By Agencies in Kabul | China Daily | Updated: 2015-10-27 07:41

 Major earthquake jolts South Asia

Afghan residents examine a damaged house after a powerful earthquake hit the Bazarak in Panjshir province on Monday. AFP

A powerful 7.5-magnitude earthquake killed at least 100 people as it rocked South Asia on Monday, including 12 Afghan girls crushed to death in a stampede as they tried to flee their collapsing school.

Thousands of frightened people rushed into the streets in Afghanistan, Pakistan and India as the quake shook a swathe of the subcontinent.

It was centered near Jurm in northeast Afghanistan, 250 km from the capital Kabul and at a depth of 213.5 km, the US Geological Survey said.

The epicenter is just a few hundred km from the site of a 7.6-magnitude quake that struck in October 2005, killing more than 75,000 people and displacing some 3.5 million more, although that quake was much shallower.

The death toll rose rapidly Monday amid reports of buildings reduced to rubble, with Pakistan heavily hit.

Horrifying news emerged of at least 12 schoolgirls being trampled to death in a northern Afghan province.
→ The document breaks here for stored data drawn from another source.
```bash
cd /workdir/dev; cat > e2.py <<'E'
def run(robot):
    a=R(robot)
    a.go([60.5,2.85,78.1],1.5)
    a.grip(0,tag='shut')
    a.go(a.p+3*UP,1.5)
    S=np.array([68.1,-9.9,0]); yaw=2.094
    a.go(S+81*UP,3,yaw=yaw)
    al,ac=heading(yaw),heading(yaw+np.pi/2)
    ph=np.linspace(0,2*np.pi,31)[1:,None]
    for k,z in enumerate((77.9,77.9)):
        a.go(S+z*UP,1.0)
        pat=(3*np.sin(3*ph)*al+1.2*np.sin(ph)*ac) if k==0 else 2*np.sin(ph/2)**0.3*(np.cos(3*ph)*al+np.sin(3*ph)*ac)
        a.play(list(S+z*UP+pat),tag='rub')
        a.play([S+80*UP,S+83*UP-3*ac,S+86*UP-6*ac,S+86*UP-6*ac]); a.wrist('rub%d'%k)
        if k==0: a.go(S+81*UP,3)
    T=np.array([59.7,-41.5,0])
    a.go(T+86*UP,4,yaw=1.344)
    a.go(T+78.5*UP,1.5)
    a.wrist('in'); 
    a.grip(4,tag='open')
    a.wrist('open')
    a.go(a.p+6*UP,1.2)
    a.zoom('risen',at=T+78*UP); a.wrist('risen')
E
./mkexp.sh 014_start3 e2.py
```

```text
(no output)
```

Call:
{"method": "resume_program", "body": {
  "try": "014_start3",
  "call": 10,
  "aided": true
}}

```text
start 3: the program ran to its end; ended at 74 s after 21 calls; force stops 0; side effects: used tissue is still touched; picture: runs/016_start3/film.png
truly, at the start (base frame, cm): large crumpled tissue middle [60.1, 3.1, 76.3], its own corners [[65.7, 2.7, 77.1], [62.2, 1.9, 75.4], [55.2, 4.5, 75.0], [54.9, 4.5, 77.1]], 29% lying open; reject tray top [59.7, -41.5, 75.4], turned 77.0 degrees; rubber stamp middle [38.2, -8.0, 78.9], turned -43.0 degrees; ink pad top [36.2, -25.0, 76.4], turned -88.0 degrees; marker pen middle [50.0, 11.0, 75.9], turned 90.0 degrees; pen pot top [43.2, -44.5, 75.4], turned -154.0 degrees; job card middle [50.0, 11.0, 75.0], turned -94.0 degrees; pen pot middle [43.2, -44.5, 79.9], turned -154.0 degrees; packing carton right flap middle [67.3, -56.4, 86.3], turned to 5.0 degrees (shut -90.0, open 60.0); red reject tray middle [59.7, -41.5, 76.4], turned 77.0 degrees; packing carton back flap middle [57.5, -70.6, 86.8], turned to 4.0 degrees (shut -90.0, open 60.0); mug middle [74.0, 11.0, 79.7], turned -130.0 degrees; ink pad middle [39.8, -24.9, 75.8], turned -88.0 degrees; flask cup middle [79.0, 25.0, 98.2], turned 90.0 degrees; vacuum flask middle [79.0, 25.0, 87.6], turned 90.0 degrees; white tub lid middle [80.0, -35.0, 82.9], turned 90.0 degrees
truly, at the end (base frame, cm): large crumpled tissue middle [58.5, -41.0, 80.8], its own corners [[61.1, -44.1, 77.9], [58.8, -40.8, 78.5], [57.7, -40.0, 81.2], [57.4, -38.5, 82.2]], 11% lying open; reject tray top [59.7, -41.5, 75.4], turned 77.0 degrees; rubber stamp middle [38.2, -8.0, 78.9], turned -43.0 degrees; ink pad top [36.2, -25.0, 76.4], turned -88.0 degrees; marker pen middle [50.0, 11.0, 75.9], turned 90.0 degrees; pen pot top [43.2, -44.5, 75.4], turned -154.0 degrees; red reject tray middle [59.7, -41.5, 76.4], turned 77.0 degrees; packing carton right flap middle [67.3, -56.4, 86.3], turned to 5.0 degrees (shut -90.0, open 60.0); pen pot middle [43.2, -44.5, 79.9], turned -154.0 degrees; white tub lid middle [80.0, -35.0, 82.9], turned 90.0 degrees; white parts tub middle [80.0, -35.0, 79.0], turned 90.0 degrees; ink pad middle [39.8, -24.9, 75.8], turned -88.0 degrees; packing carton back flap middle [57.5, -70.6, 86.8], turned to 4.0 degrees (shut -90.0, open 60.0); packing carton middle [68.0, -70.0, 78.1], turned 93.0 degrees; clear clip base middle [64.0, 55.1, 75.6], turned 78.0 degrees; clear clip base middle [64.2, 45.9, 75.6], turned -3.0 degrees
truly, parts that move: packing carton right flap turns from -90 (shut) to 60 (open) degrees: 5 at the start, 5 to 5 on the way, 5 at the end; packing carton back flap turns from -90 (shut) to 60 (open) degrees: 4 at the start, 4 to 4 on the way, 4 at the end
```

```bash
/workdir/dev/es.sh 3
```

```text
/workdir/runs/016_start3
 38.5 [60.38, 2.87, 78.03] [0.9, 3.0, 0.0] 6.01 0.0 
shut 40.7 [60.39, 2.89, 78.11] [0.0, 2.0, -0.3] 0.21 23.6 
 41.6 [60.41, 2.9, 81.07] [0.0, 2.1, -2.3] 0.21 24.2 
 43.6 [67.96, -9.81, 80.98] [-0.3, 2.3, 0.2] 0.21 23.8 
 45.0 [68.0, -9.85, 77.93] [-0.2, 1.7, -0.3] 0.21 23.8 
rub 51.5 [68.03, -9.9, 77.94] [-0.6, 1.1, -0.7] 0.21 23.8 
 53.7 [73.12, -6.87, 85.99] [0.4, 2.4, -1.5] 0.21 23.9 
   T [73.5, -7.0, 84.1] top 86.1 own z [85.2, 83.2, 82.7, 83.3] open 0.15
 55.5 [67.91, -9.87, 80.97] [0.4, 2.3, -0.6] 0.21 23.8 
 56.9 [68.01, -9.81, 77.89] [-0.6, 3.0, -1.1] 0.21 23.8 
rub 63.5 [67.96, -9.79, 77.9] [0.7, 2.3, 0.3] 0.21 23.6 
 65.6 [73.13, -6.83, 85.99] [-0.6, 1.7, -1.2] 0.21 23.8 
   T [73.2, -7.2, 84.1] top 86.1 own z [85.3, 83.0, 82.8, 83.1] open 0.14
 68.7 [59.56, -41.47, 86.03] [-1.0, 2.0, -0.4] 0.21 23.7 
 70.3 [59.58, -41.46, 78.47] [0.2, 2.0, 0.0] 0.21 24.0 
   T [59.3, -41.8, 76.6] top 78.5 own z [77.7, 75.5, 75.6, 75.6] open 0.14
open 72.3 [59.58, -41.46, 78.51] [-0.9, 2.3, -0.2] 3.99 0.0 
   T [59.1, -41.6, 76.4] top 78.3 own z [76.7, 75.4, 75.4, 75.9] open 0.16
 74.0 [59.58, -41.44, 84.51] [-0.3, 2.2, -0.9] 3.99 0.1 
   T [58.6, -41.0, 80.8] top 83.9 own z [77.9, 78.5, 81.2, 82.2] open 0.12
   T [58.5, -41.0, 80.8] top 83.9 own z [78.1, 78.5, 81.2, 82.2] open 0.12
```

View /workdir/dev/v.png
"The students rushed to escape the school building in Taluqan city (capital of Takhar), triggering a stampede," Takhar education department chief Enayat Naweed said.

"Twelve students, all minors, were killed and 35 others were injured."

Separately, in Nangarhar province bordering Pakistan, six people were killed and 69 injured, said Najeeb Kamawal, head of the local public hospital.

At least 28 people were known to have died in Pakistan's northern tribal areas, 20 in the northwest, three in Gilgit-Baltistan and one in Pakistani Kashmir.

The quake, which lasted at least one minute, shook buildings in Kabul, Islamabad and New Delhi.

At least one aftershock hit shortly afterwards, with the USGS putting its magnitude at 4.8.

In a statistical prediction on its website, the agency said there was a one-third chance of the number of fatalities climbing to between 100 and 1,000 people, with several million dollars' worth of damage likely caused.